Komplikasi Umum dari Operasi Pembesaran Payudara
 Encyclopedic 
 PRE       NEXT 
Komplikasi operasi pembesaran payudara meliputi kontraksi kapsuler dan pengerasan payudara, yang dapat dicegah atau diminimalkan melalui pemijatan dini; ketidakpuasan terhadap bentuk atau ukuran; bekas luka di lokasi sayatan (bekas luka terjadi pada semua jenis sayatan, meskipun penjahitan yang teliti dan jahitan pengurang tegangan subkutan dapat meminimalkan bekas luka); laktasi; kebocoran atau pecahnya implan;Infeksi: Teknik aseptik yang buruk selama operasi, pembentukan hematoma, dan pembukaan luka dapat berkontribusi pada infeksi.
Kontraksi kapsuler dan pengerasan payudara: Kapsul gel silikon merupakan benda asing yang signifikan, memicu reaksi jaringan yang membentuk kapsul fibrosa. Penyebab pasti masih belum jelas tetapi mungkin terkait dengan hematoma, pembedahan kantong yang tidak memadai, atau kebocoran minyak silikon.Pijatan dini dapat membantu mencegah atau meredakan hal ini. Kasus yang parah mungkin memerlukan pengangkatan implan, pelepasan kapsul, dan jika diperlukan, reseksi sebagian kapsul. Kantong implan harus diperluas kembali sebelum implan dipasang kembali, atau implan yang lebih kecil (sekitar 30 ml lebih kecil dari ukuran asli) dapat digunakan.
Bentuk yang tidak memuaskan: Karena keterbatasan otot pectoralis major, implan tidak dapat ditempatkan dekat garis tengah, sehingga menghasilkan lekuk payudara yang tidak jelas.Selain itu, pembedahan berlebihan di atas payudara dikombinasikan dengan pembedahan yang tidak memadai di bawahnya dapat mengangkat posisi payudara, menyebabkan kontur yang tidak alami. Yang pertama harus dibahas dengan pasien sebelumnya, sementara yang terakhir memerlukan pembedahan ulang di bagian bawah dan pembalutan kompresi.Setelah implan dipasang, jika pasien merasa ukuran terlalu besar atau terlalu kecil, implan dapat diganti. Namun, penggantian sebaiknya dihindari jika memungkinkan, karena operasi ulang dapat menimbulkan komplikasi baru.

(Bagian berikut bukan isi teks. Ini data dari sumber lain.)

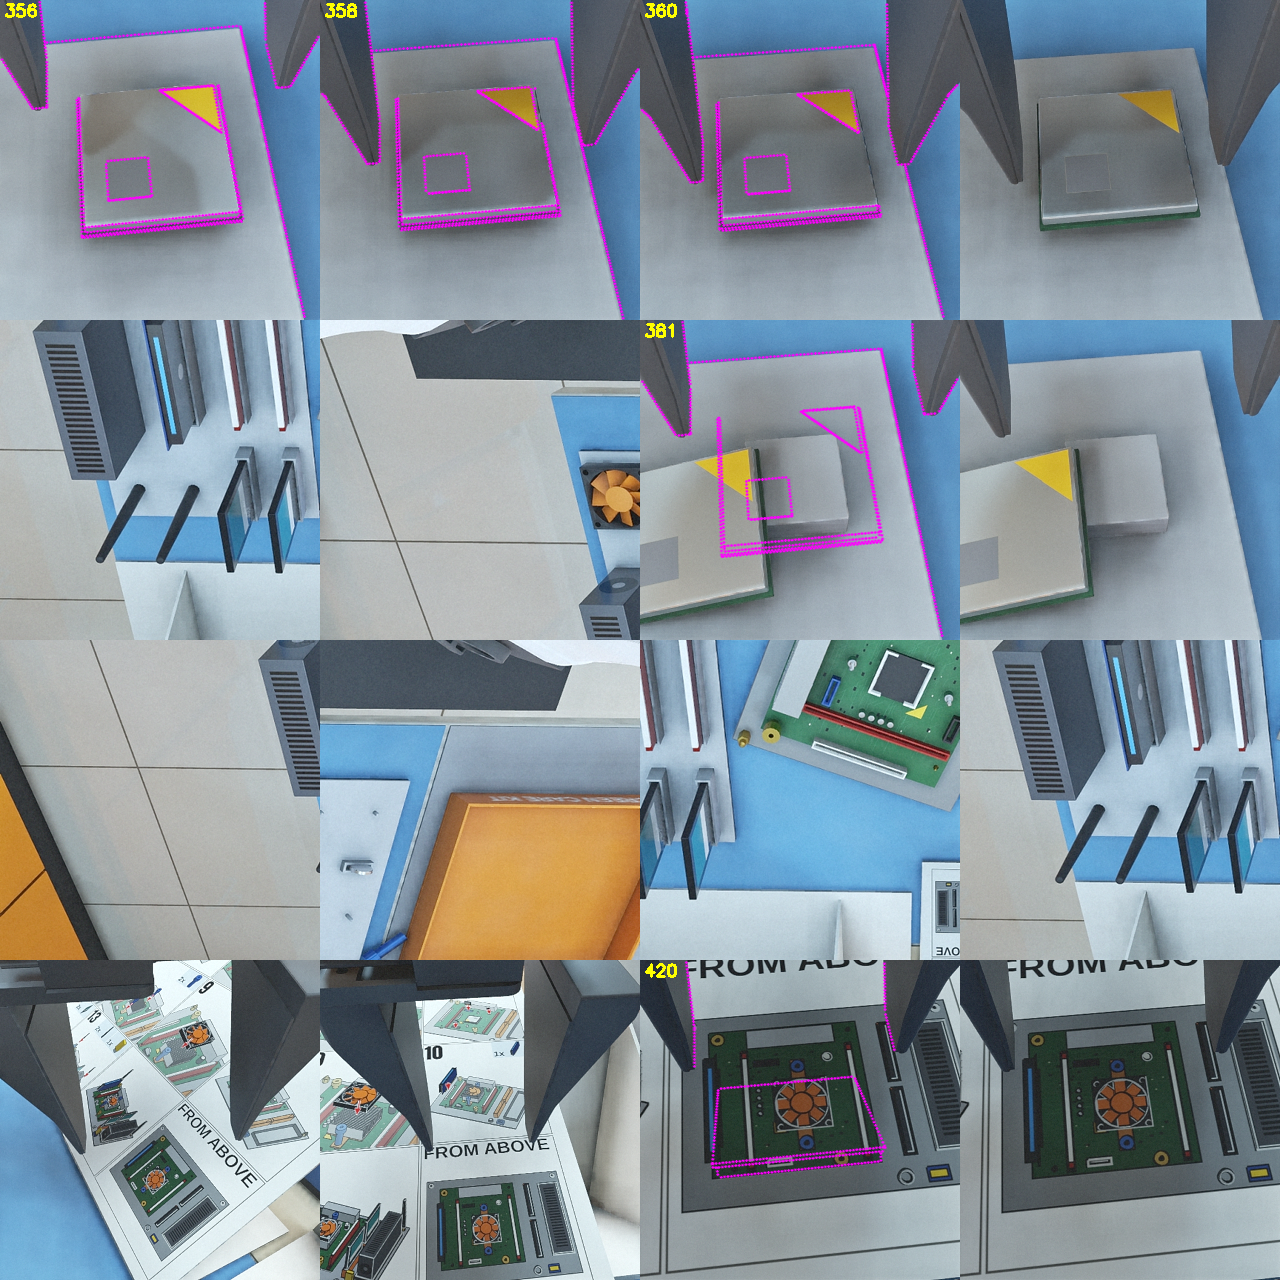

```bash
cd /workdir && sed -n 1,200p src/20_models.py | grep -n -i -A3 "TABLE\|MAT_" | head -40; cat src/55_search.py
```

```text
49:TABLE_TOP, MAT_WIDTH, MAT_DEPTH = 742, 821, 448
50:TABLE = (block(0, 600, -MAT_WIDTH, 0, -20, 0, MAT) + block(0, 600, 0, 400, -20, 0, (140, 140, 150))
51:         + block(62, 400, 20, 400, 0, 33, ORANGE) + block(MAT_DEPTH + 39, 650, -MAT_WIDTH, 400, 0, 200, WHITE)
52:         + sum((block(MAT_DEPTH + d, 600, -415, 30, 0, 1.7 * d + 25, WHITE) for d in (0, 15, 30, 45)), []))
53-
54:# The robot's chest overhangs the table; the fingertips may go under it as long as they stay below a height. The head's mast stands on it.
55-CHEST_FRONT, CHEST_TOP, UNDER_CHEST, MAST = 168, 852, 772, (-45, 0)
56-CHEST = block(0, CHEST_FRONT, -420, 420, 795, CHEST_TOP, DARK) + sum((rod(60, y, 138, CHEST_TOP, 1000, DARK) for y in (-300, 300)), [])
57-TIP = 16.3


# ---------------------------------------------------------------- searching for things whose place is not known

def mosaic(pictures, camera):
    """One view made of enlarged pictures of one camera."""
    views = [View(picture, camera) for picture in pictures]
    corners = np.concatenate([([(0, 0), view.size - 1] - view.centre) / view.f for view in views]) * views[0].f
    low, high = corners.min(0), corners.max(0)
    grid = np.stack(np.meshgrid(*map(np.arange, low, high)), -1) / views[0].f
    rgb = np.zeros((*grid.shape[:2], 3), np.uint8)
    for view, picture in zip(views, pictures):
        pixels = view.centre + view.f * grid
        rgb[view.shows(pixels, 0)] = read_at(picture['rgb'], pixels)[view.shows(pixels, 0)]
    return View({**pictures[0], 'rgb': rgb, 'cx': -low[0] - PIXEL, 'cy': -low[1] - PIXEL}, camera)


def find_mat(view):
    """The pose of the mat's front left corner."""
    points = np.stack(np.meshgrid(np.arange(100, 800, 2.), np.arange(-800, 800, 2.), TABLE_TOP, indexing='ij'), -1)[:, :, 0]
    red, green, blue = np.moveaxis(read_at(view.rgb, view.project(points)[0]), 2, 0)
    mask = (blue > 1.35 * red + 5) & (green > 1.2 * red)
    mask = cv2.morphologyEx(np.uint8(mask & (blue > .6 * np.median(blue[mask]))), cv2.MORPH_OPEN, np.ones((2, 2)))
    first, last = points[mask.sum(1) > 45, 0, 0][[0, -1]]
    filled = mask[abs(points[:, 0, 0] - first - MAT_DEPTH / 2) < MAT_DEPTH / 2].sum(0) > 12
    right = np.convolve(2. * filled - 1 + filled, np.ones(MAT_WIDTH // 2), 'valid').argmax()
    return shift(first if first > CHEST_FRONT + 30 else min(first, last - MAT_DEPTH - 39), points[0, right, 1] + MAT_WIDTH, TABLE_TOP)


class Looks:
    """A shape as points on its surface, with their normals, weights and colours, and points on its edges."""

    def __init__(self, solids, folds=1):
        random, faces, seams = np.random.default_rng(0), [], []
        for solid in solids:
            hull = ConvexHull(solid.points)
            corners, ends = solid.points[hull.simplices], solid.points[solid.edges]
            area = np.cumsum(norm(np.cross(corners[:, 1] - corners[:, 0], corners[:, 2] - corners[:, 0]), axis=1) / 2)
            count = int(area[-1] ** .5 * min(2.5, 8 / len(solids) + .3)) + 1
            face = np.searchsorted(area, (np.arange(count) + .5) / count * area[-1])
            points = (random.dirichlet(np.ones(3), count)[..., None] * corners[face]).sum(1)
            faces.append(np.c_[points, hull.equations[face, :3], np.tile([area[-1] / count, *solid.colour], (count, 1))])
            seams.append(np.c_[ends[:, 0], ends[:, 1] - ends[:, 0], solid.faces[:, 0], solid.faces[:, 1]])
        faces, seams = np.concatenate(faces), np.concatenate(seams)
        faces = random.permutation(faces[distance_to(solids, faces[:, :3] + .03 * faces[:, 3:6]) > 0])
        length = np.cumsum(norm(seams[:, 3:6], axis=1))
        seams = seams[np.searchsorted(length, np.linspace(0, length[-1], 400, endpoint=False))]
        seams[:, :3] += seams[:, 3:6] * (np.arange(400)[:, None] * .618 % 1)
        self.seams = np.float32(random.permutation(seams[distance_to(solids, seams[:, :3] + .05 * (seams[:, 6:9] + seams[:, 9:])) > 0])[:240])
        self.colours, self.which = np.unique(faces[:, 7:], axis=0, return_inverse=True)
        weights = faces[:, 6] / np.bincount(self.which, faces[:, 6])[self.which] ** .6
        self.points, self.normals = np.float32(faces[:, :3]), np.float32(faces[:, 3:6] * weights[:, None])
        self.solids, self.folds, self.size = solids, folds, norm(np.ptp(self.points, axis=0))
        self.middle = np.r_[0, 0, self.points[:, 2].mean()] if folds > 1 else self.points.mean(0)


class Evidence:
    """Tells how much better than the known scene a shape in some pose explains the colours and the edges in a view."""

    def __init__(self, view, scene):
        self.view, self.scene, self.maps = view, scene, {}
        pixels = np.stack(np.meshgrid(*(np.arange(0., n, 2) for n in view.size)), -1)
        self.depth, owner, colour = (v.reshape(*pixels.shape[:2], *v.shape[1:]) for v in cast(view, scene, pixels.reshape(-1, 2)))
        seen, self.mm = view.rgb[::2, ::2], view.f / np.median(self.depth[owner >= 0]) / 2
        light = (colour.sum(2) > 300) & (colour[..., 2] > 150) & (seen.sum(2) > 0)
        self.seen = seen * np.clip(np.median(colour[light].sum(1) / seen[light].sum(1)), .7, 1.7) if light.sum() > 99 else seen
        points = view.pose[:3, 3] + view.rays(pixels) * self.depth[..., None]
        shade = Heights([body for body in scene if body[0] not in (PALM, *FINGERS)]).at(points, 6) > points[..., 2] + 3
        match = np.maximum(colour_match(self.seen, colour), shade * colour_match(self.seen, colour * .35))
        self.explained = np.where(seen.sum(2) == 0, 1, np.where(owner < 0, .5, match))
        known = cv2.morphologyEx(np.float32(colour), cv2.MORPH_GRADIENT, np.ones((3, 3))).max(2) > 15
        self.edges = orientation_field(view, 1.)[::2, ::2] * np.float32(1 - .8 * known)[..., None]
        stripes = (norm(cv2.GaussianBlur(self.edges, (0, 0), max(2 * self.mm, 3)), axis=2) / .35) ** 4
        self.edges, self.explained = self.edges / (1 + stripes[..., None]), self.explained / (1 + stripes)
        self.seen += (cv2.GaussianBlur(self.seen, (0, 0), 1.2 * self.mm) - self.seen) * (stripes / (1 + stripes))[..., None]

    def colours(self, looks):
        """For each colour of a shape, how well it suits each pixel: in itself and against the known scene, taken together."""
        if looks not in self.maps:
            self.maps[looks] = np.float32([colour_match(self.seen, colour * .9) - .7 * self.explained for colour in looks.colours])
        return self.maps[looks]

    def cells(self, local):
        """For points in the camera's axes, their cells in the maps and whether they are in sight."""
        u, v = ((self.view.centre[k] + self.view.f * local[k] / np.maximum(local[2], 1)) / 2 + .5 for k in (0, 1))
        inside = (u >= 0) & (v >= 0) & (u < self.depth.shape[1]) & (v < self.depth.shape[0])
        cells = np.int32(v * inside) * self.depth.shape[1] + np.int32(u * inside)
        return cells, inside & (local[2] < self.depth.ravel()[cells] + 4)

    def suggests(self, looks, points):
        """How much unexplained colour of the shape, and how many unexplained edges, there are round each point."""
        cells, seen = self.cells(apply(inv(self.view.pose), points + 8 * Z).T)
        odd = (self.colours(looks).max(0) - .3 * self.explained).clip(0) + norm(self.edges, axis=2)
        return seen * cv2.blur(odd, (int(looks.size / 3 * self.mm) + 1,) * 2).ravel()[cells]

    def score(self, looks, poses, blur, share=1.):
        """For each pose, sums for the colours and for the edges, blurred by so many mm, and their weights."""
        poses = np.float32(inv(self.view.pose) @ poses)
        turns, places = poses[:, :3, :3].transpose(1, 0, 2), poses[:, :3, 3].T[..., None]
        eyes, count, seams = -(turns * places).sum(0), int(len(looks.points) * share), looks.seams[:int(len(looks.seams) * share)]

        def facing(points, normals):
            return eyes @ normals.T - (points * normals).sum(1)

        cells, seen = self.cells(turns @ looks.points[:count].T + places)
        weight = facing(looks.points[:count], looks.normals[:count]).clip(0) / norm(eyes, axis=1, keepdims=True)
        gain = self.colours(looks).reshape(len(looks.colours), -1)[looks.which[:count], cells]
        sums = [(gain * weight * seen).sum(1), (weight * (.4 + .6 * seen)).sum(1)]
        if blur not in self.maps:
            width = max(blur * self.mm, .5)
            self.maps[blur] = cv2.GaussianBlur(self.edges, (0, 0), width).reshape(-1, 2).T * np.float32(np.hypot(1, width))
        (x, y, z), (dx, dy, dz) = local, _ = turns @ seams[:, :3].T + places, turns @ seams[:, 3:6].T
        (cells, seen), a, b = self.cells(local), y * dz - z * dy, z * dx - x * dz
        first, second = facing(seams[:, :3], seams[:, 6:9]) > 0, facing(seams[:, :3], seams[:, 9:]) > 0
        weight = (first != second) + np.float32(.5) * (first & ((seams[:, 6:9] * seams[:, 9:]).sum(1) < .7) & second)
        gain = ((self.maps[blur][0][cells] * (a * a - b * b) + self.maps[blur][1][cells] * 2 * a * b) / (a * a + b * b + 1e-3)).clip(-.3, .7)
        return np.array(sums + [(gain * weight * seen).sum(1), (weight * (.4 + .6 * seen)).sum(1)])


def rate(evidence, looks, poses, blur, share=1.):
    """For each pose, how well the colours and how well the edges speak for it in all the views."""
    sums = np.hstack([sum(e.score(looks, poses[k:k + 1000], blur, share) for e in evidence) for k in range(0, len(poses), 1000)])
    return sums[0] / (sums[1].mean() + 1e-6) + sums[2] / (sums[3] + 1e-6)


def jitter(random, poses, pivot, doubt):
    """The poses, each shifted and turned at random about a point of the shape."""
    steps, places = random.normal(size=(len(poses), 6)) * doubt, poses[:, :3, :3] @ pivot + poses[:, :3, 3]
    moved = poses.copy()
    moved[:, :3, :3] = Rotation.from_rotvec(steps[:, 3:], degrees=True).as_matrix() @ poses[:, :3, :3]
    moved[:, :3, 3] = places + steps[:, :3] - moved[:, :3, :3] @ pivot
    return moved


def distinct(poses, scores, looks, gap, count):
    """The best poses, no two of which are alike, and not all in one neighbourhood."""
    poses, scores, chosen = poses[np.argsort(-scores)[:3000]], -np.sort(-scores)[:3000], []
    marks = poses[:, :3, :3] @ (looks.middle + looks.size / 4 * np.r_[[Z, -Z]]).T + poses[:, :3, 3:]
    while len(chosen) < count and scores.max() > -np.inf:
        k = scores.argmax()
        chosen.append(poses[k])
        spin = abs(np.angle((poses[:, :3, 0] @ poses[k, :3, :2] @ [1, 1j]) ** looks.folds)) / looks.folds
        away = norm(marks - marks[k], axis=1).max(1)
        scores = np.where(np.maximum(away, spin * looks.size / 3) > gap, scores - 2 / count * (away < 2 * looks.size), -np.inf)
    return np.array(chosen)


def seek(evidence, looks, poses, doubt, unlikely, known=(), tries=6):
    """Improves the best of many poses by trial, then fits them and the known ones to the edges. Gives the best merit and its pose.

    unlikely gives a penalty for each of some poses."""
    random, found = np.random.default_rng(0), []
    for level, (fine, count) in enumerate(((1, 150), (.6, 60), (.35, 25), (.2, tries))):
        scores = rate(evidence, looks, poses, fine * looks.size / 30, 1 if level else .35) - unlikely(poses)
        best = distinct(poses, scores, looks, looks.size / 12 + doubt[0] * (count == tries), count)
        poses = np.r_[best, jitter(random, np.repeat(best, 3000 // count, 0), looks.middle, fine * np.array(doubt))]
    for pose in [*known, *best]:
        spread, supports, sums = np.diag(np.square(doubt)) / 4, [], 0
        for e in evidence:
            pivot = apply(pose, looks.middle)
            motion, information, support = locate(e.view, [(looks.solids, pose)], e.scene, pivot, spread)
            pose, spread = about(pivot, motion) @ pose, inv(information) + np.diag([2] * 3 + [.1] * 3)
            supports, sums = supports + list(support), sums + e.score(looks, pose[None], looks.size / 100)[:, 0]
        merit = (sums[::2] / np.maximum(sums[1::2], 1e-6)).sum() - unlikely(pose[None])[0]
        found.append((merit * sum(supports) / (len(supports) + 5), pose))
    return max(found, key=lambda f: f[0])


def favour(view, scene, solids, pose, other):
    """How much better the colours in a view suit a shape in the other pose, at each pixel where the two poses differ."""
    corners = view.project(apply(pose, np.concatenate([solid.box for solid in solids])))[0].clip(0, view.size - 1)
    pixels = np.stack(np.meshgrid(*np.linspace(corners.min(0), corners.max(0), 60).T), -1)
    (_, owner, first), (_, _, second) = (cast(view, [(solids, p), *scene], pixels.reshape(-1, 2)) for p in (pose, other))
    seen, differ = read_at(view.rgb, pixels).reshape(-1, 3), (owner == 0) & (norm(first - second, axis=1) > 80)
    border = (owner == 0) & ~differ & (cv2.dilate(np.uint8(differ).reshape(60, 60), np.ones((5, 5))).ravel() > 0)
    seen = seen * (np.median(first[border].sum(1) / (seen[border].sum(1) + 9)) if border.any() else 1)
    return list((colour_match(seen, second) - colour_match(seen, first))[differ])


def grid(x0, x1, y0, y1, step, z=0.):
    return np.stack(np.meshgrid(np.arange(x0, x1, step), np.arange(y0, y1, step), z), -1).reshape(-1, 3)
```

Bekas luka: Semua sayatan menyebabkan bekas luka. Jahitan yang teliti dan jahitan subkutan untuk mengurangi tegangan dapat meminimalkan visibilitas bekas luka.
Laktasi: Sebagian kecil pasien mungkin mengalami laktasi sementara akibat stimulasi implan, yang biasanya hilang dalam beberapa minggu tanpa obat.
Kebocoran atau pecahnya implan: Hal ini terjadi akibat kualitas implan yang buruk atau trauma lokal pada payudara, ditandai dengan kemerahan, pembengkakan, dan ketidaknyamanan. Sayatan harus dibuka kembali untuk mengangkat implan yang pecah dan minyak silikon, membersihkan kantong secara menyeluruh, dan memasang implan baru.
Infeksi: Teknik aseptik yang buruk selama operasi, pembentukan hematoma, atau luka yang terbuka kembali dapat menyebabkan infeksi. Pengangkatan segera implan diperlukan, diikuti dengan pengobatan antiinfeksi. Reimplantasi hanya boleh dilakukan setelah luka sembuh dan infeksi sepenuhnya sembuh.